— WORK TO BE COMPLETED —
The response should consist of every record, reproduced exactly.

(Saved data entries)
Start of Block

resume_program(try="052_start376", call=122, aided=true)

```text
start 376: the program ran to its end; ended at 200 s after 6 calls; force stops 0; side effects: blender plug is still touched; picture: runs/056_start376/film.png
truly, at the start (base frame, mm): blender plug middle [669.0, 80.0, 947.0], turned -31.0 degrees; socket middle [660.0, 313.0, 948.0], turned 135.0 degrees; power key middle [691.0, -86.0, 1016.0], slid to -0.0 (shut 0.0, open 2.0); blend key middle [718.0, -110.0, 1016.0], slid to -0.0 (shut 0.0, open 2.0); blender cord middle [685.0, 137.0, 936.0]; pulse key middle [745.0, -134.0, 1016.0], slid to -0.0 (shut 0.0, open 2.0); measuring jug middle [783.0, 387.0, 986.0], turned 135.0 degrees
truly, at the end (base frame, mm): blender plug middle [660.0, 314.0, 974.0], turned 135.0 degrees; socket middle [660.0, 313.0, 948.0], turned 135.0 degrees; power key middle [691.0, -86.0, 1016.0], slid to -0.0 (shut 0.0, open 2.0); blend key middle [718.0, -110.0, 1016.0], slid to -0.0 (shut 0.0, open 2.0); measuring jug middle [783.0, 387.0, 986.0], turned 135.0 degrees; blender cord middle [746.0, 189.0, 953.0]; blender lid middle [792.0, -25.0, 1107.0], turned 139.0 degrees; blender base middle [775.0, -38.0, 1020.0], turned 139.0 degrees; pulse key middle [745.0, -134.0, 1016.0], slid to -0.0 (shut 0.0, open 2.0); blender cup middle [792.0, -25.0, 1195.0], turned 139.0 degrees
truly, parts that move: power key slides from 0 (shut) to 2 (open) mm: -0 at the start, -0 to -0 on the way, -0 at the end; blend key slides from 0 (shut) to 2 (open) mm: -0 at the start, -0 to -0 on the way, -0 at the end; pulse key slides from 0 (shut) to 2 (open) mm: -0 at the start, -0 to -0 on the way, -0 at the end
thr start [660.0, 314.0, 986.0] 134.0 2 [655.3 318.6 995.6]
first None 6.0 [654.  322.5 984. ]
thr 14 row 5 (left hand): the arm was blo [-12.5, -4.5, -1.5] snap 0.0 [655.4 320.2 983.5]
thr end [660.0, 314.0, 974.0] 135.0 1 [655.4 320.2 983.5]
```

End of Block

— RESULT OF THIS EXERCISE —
resume_program(try="052_start376", call=122, aided=true)

```text
start 376: the program ran to its end; ended at 200 s after 6 calls; force stops 0; side effects: blender plug is still touched; picture: runs/056_start376/film.png
truly, at the start (base frame, mm): blender plug middle [669.0, 80.0, 947.0], turned -31.0 degrees; socket middle [660.0, 313.0, 948.0], turned 135.0 degrees; power key middle [691.0, -86.0, 1016.0], slid to -0.0 (shut 0.0, open 2.0); blend key middle [718.0, -110.0, 1016.0], slid to -0.0 (shut 0.0, open 2.0); blender cord middle [685.0, 137.0, 936.0]; pulse key middle [745.0, -134.0, 1016.0], slid to -0.0 (shut 0.0, open 2.0); measuring jug middle [783.0, 387.0, 986.0], turned 135.0 degrees
truly, at the end (base frame, mm): blender plug middle [660.0, 314.0, 974.0], turned 135.0 degrees; socket middle [660.0, 313.0, 948.0], turned 135.0 degrees; power key middle [691.0, -86.0, 1016.0], slid to -0.0 (shut 0.0, open 2.0); blend key middle [718.0, -110.0, 1016.0], slid to -0.0 (shut 0.0, open 2.0); measuring jug middle [783.0, 387.0, 986.0], turned 135.0 degrees; blender cord middle [746.0, 189.0, 953.0]; blender lid middle [792.0, -25.0, 1107.0], turned 139.0 degrees; blender base middle [775.0, -38.0, 1020.0], turned 139.0 degrees; pulse key middle [745.0, -134.0, 1016.0], slid to -0.0 (shut 0.0, open 2.0); blender cup middle [792.0, -25.0, 1195.0], turned 139.0 degrees
truly, parts that move: power key slides from 0 (shut) to 2 (open) mm: -0 at the start, -0 to -0 on the way, -0 at the end; blend key slides from 0 (shut) to 2 (open) mm: -0 at the start, -0 to -0 on the way, -0 at the end; pulse key slides from 0 (shut) to 2 (open) mm: -0 at the start, -0 to -0 on the way, -0 at the end
thr start [660.0, 314.0, 986.0] 134.0 2 [655.3 318.6 995.6]
first None 6.0 [654.  322.5 984. ]
thr 14 row 5 (left hand): the arm was blo [-12.5, -4.5, -1.5] snap 0.0 [655.4 320.2 983.5]
thr end [660.0, 314.0, 974.0] 135.0 1 [655.4 320.2 983.5]
```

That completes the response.